Hell hath no fury like an Ebola virus out of control

Sunday, September 28, 2014
By Paul Martin

by Andy Sechler
Aljazeera.com
September 28, 2014

This week the United Nations Security Council called the Ebola outbreak in West Africa “a threat to international peace and security” and passed an emergency resolution, the first regarding health since the AIDS epidemic. It asked for $1 billion in aid to be directed toward the outbreak. According to the World Health Organization, there are currently 5,843 cases and 2,803 deaths attributed to the epidemic, which appears to be accelerating rapidly. On Tuesday the Centers for Disease Control and Prevention projected that Liberia and Sierra Leone could have 1.4 million cases by January if the epidemic is left unchecked.

In the case of Liberia, where the majority of cases have been — 3,022 cases, with 1,578 deaths — the epidemic has paralyzed and terrorized both patients and caregivers. This, in combination with high numbers of health care workers afflicted, has, understandably, destabilized the health system, with reports of facilities closing, decreased utilization of health services and even a measles outbreak where vaccinations have been halted.

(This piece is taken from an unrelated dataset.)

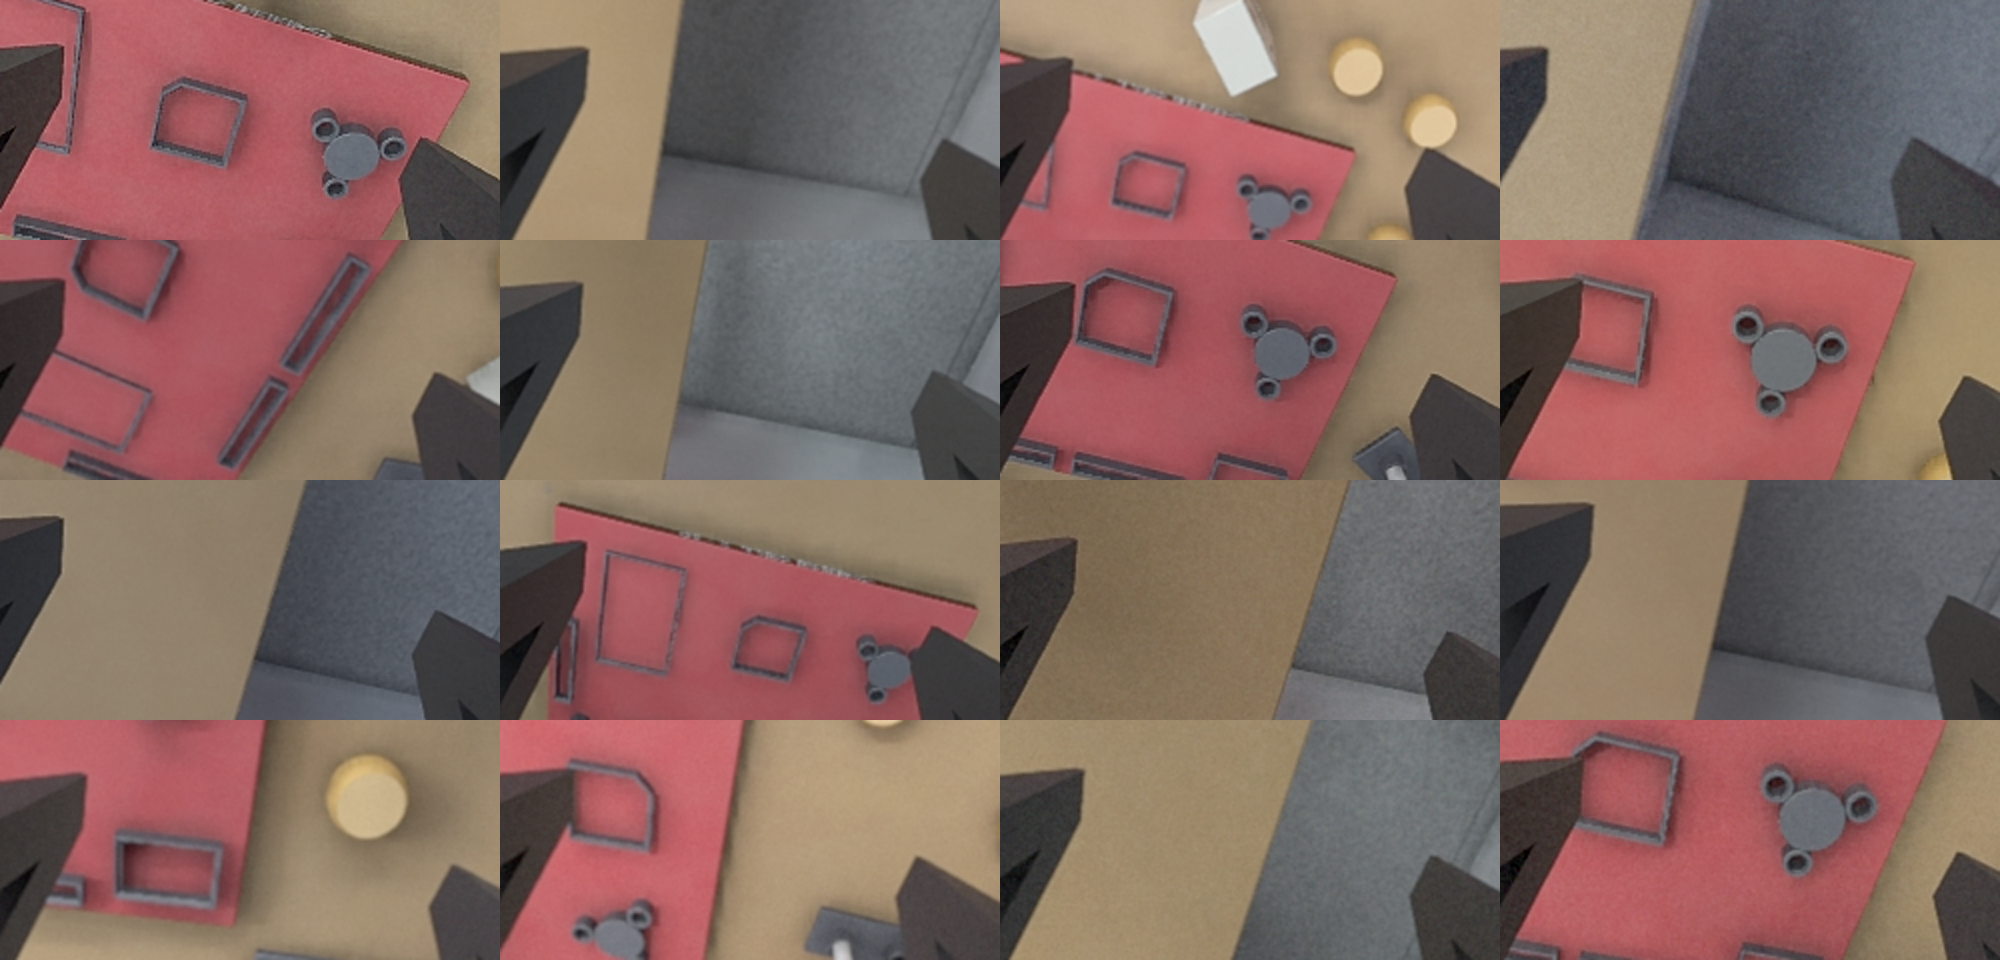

Why has Liberia’s health care system been unable to contain Ebola? Imagine throwing a gallon of gasoline on a forest baked dry from a 14-year drought and then setting it ablaze: This is Ebola in Liberia. An inferno burns out of control in a chronically vulnerable health system that is ill equipped to tackle this acute crisis, with little assistance thus far from the international community.

Before the first case of Ebola crossed into Liberia from Guinea in early 2014, Liberia was one of the most challenging places in the world to receive quality health care. Fourteen years of brutal civil war had devastated the nation’s health care infrastructure, causing 90 percent of its health care workforce to flee and 80 percent of its health facilities to shut down. At the time of the peace accord in 2003, there were just 50 doctors serving a population of 4 million, leading to some of the worst maternal and child health statistics in the world; 1 in 8 women there die from childbirth complications.